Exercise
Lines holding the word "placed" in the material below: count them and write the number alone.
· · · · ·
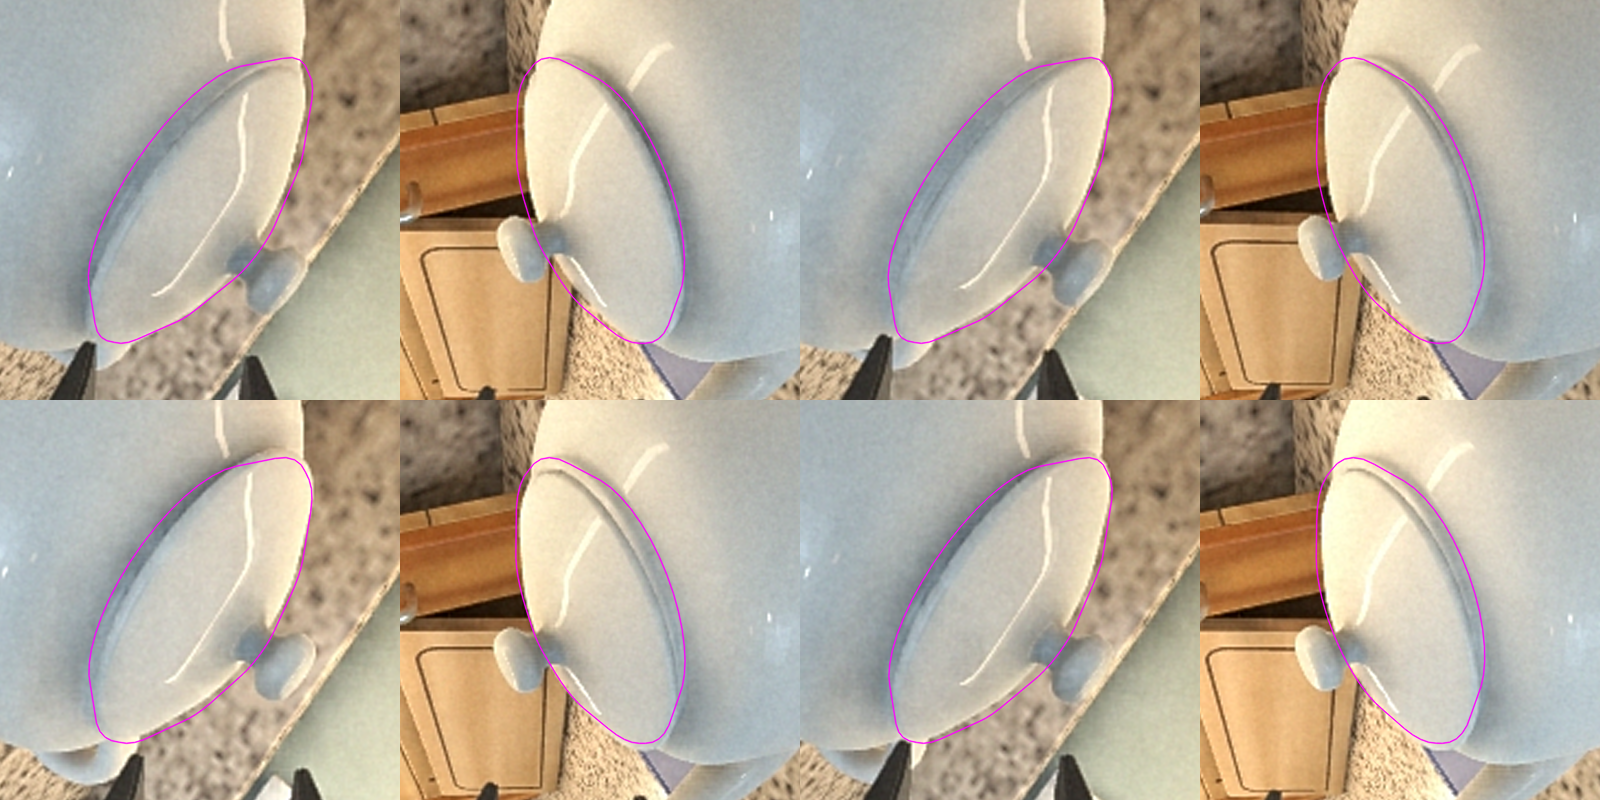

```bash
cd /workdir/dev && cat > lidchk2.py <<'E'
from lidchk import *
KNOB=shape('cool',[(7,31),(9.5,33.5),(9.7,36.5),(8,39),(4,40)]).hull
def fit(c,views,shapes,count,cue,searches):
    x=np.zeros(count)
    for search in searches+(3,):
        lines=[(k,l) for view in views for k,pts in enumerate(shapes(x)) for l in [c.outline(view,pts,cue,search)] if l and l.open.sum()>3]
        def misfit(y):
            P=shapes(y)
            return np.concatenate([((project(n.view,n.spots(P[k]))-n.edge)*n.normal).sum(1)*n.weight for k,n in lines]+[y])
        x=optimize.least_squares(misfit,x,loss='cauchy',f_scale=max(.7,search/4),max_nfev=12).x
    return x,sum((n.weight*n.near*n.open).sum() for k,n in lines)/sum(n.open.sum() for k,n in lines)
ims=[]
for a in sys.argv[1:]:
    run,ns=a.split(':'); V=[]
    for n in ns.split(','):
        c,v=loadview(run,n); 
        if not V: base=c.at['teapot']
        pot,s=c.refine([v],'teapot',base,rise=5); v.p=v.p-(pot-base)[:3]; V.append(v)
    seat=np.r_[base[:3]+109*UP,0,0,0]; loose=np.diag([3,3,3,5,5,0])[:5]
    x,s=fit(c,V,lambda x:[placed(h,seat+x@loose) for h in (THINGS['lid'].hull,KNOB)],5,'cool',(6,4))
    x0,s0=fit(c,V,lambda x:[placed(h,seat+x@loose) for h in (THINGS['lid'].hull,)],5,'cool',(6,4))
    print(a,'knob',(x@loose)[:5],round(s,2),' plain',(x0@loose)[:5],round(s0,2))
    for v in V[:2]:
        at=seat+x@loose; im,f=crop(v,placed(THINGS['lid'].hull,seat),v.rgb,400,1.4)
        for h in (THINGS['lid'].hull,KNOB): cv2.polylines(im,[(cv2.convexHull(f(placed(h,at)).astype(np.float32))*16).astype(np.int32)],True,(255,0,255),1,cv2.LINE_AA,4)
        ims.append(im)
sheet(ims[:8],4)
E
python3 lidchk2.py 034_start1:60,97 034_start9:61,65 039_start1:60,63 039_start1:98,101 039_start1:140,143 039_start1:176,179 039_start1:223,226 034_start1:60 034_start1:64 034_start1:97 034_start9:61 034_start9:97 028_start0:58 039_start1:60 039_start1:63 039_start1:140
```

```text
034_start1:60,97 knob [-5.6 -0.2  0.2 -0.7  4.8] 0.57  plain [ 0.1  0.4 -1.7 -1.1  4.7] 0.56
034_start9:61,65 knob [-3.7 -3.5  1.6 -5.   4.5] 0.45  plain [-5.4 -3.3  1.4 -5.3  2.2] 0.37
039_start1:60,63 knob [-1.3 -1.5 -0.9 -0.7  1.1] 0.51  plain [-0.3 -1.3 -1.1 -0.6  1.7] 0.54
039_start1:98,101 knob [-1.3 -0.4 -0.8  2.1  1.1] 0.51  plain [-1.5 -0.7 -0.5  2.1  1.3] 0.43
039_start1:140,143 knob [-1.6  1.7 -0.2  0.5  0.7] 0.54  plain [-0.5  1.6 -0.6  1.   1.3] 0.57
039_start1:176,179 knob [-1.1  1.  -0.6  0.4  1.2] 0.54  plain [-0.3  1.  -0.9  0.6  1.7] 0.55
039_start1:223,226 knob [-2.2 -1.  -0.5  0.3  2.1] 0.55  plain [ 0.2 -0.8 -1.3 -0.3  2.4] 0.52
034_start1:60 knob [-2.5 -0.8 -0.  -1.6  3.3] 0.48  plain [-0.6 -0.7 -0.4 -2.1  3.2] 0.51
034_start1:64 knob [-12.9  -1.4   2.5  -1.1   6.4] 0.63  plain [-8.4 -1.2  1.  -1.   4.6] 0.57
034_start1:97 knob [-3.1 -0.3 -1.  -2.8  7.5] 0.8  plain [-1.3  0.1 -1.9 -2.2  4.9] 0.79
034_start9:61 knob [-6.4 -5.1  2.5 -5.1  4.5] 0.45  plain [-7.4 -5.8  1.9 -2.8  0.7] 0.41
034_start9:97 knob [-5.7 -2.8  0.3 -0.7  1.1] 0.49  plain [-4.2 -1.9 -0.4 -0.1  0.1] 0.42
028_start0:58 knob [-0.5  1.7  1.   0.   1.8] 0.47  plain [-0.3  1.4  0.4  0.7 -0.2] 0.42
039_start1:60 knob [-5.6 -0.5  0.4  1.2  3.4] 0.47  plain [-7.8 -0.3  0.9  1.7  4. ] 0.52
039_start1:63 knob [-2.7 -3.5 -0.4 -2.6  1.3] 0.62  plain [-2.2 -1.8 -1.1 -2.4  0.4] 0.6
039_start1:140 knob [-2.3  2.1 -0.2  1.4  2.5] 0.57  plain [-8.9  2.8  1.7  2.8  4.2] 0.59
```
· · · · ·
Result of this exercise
4